Python 3.12.2 (v3.12.2:6abddd9f6a, Feb 6 2024, 17:02:06) [Clang 13.0.0 (clang-1300.0.29.30)]
Type 'copyright', 'credits' or 'license' for more information
IPython 8.22.2 -- An enhanced Interactive Python. Type '?' for help.
In [1]: x={"a":1, "b":2, "c":4}
In [2]: y= dict(z=x.pop("b"), **x)
In [3]: y
Out[3]: {'z': 2, 'a': 1, 'c': 4}
In [4]: x
Out[4]: {'a': 1, 'c': 4}
In [5]: x={"a":1, "b":2, "c":4}
In [6]: y= dict(**x, z=x.pop("b") )
In [7]: y
Out[7]: {'a': 1, 'b': 2, 'c': 4, 'z': 2}
In [8]: x
Out[8]: {'a': 1, 'c': 4}
The fact that arguments are evaluated from left to right is specified. For example, the evaluation order section of the documentation says that the subexpressions in
expr1(expr2, expr3, *expr4, **expr5)
are evaluated in the order suggested by their numeric suffixes.
However, it is not specified whether unpacking a *
- or **
-unpacked argument happens before evaluating later arguments. The details of unpacking order were even changed by accident in Python 3.9.
Thus, your first dict
call
dict(z=x.pop("b"), **x)
must evaluate x.pop("b")
before evaluating x
, and x
must of course be evaluated before it can be unpacked, so the behavior of this expression is guaranteed.
However, for your second dict
call:
dict(**x, z=x.pop("b") )
x
must be evaluated before x.pop("b")
, but there is no specified guarantee for whether it will be unpacked before evaluating x.pop("b")
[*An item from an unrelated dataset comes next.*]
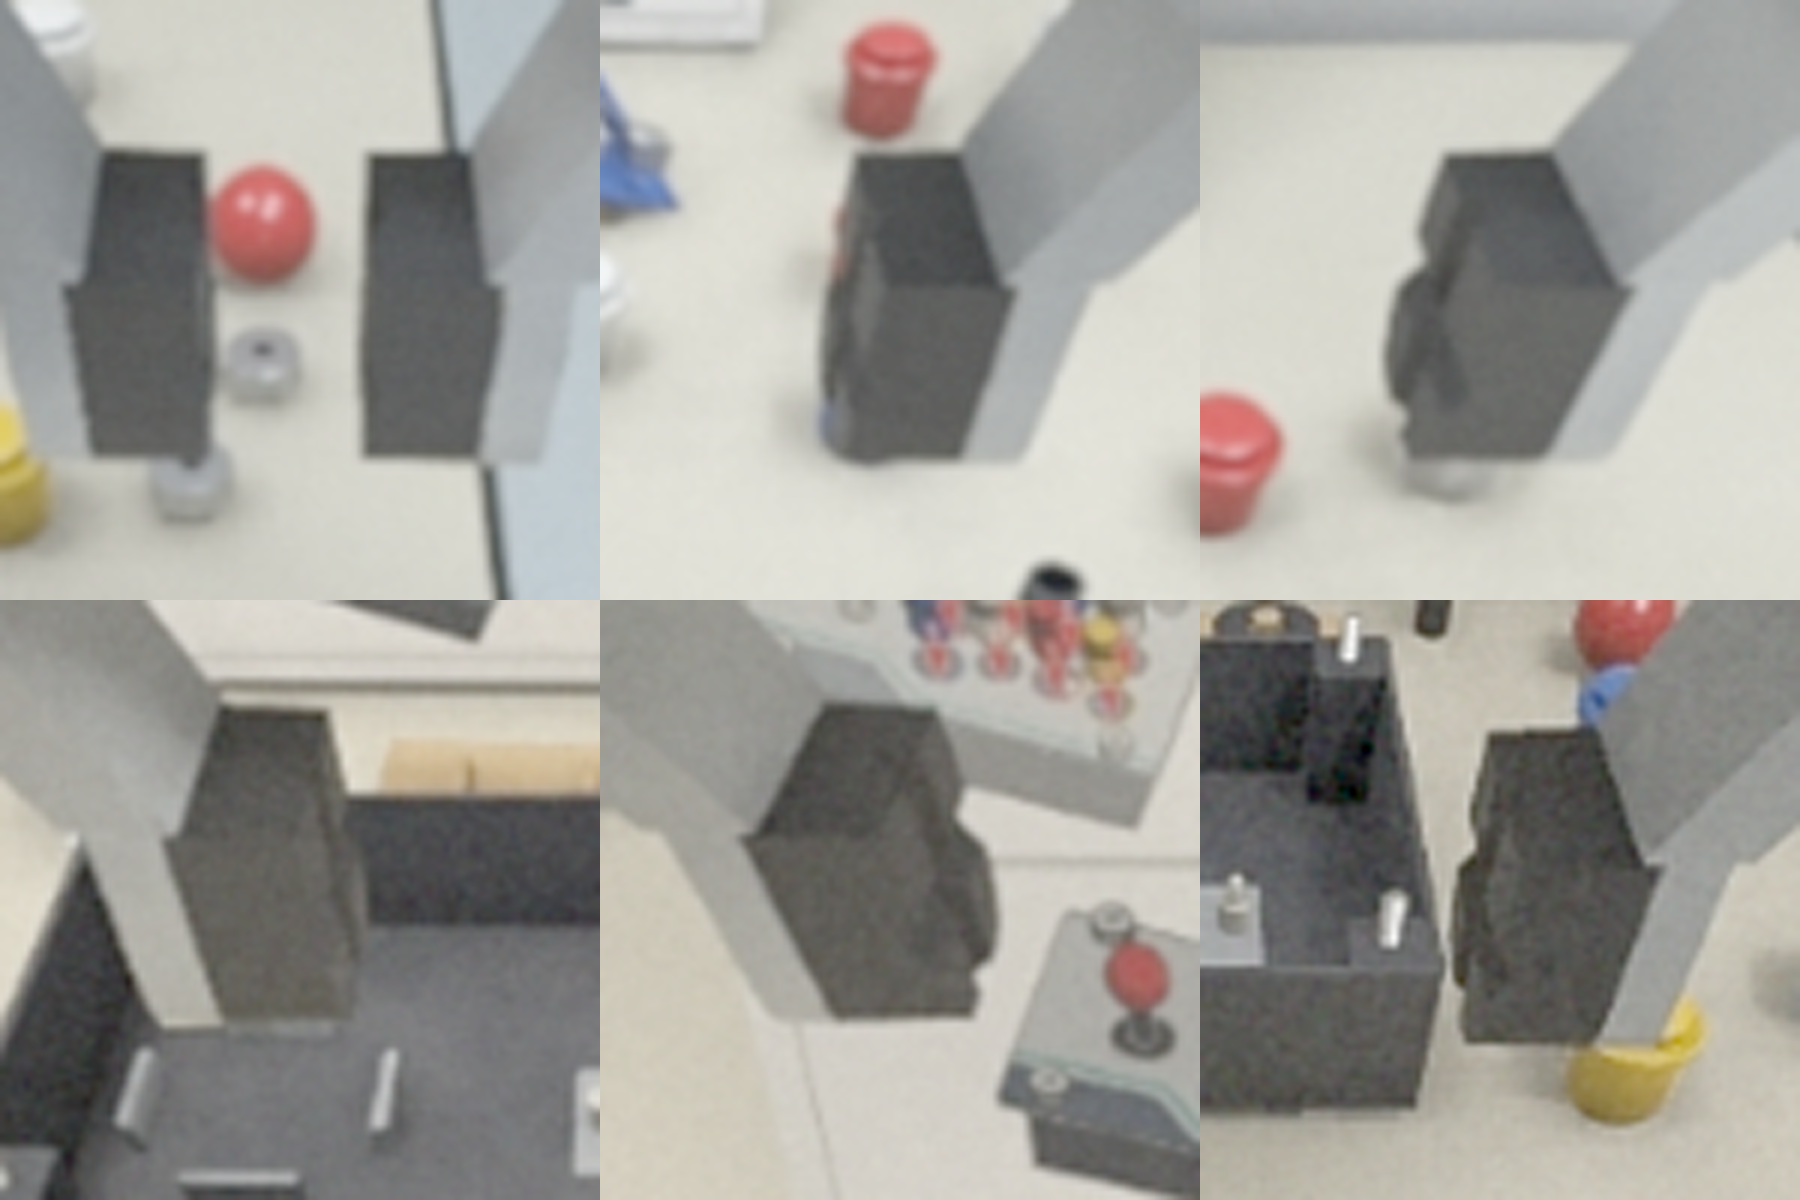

, so the behavior of this expression is not guaranteed.
In fact, this expression is one of the cases impacted by the Python 3.9 changes, so if you try your code on Python 3.8:
Python 3.8.10 (default, Jun 22 2022, 20:18:18)
[GCC 9.4.0] on linux
Type "help", "copyright", "credits" or "license" for more information.
>>> x={"a":1, "b":2, "c":4}
>>> dict(**x, z=x.pop("b"))
{'a': 1, 'c': 4, 'z': 2}
you get different results.